Les nanoformulations, notamment les liposomes et les nanoparticules polymères et lipidiques, peuvent protéger les peptides de la dégradation, prolonger les demi-vies systémiques et favoriser l’administration spécifique aux tissus. Un essai de phase I sur la chlorotoxine (CLTX)-récepteur d’antigène chimérique dirigé (VOITURE) La thérapie par cellules T dans le glioblastome récurrent a démontré sa faisabilité et sa sécurité, fournissant des preuves cliniques qu’un peptide de venin de scorpion peut servir de composant de ciblage dans une plateforme thérapeutique avancée.
Conclusions
Les peptides de venin de scorpion représentent une source diversifiée de molécules bioactives ayant des applications anti-inflammatoires, analgésiques, immunomodulatrices, antivirales et potentiellement hépatiques. La revue résume l’activité expérimentale contre les voies inflammatoires, les processus associés à la douleur, les infections virales et les maladies hépatiques induites par l’alimentation dans des modèles animaux ou cellulaires.

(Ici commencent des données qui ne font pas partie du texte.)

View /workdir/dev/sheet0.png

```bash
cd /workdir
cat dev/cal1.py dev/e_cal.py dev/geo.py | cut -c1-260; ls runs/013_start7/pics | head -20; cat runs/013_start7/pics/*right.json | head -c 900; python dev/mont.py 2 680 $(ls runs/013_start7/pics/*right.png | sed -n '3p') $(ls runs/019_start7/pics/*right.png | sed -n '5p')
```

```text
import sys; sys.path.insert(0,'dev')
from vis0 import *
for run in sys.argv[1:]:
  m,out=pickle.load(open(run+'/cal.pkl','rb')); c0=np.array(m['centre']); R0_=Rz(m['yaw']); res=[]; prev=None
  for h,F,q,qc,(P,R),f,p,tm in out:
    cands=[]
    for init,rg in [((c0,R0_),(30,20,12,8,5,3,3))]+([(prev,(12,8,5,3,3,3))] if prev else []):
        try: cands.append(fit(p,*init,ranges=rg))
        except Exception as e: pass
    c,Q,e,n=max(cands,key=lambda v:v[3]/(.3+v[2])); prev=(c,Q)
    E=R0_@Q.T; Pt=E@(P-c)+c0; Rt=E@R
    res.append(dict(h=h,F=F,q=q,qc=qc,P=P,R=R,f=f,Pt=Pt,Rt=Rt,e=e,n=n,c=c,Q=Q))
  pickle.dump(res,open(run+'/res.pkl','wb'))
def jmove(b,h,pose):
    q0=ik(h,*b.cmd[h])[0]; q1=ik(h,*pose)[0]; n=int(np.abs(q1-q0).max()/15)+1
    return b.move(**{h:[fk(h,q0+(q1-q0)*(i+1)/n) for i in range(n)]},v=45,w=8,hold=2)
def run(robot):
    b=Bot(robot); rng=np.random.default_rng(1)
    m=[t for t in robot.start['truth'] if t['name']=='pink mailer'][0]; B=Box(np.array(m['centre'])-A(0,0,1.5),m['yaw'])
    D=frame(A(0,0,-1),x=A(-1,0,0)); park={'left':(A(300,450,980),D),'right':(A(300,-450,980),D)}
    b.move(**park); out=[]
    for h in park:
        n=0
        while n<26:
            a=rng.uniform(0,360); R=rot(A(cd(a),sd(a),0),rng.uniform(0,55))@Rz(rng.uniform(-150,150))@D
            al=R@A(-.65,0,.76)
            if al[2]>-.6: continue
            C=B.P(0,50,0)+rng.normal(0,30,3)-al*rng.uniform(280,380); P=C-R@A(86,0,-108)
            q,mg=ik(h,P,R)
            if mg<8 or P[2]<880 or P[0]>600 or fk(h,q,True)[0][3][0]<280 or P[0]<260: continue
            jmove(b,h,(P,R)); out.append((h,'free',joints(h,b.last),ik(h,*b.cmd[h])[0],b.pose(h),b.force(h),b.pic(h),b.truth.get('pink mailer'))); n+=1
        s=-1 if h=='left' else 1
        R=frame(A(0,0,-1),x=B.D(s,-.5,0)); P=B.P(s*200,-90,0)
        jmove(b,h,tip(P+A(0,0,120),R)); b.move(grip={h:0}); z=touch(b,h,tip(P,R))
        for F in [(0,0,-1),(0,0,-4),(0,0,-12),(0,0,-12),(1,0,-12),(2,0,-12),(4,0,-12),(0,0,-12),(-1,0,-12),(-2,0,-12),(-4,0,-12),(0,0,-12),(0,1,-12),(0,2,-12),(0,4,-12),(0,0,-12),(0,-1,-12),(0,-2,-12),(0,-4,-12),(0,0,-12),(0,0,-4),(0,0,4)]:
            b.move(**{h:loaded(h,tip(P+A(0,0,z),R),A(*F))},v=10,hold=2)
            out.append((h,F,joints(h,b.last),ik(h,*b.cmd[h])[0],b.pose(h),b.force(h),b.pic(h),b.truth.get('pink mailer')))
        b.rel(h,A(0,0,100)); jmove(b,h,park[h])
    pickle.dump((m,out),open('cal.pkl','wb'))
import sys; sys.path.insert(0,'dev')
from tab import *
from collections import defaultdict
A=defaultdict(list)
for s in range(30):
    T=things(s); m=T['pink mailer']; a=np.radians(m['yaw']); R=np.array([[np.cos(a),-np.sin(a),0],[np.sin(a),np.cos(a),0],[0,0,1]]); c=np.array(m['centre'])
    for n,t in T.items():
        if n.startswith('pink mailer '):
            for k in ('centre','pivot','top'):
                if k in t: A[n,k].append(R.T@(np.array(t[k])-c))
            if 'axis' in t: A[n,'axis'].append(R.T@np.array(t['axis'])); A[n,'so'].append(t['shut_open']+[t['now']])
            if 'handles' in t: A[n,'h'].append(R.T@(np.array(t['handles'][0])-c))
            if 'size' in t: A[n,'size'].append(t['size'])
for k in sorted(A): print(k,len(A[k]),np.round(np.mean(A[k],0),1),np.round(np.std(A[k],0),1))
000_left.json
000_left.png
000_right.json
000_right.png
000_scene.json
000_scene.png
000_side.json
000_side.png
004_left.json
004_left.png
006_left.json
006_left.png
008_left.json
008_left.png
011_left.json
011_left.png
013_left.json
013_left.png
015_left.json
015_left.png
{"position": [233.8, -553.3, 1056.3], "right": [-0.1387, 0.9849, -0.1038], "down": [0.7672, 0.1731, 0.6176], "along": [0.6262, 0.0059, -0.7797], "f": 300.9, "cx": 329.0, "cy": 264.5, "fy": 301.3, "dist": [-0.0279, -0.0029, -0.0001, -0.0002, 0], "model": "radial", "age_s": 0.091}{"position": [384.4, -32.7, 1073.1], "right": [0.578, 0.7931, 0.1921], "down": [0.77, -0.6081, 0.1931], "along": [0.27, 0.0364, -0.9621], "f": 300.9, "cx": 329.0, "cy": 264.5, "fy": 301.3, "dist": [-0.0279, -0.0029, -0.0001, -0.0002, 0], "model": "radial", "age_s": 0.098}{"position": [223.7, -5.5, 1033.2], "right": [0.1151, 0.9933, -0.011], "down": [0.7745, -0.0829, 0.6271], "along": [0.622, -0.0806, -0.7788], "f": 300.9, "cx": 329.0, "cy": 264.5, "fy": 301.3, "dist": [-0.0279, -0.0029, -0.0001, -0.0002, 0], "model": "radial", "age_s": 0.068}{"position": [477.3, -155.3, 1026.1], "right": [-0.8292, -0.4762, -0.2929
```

Un traité Buthus martensii Karsch L’extrait de glande à venin contenant BmKK2 fournit des preuves précliniques directes de l’atténuation de la NASH induite par l’alimentation chez la souris, tandis que Smp76, Ctry2459, BmKDfsin4 et Mucroporin-M1 démontrent des mécanismes antiviraux pertinents pour l’hépatite. Cependant, l’incertitude structurelle, l’instabilité enzymatique, les limitations pharmacocinétiques, l’immunogénicité, les défis de fabrication et les données limitées sur l’efficacité hépatique directe restent des obstacles.
L’intelligence artificielle, la nanoadministration et des modèles hépatiques rigoureux pourraient soutenir une éventuelle progression vers une évaluation clinique des candidats les plus prometteurs. Des recherches supplémentaires sont nécessaires pour clarifier les mécanismes d’action, la pharmacocinétique, la toxicité et la faisabilité clinique.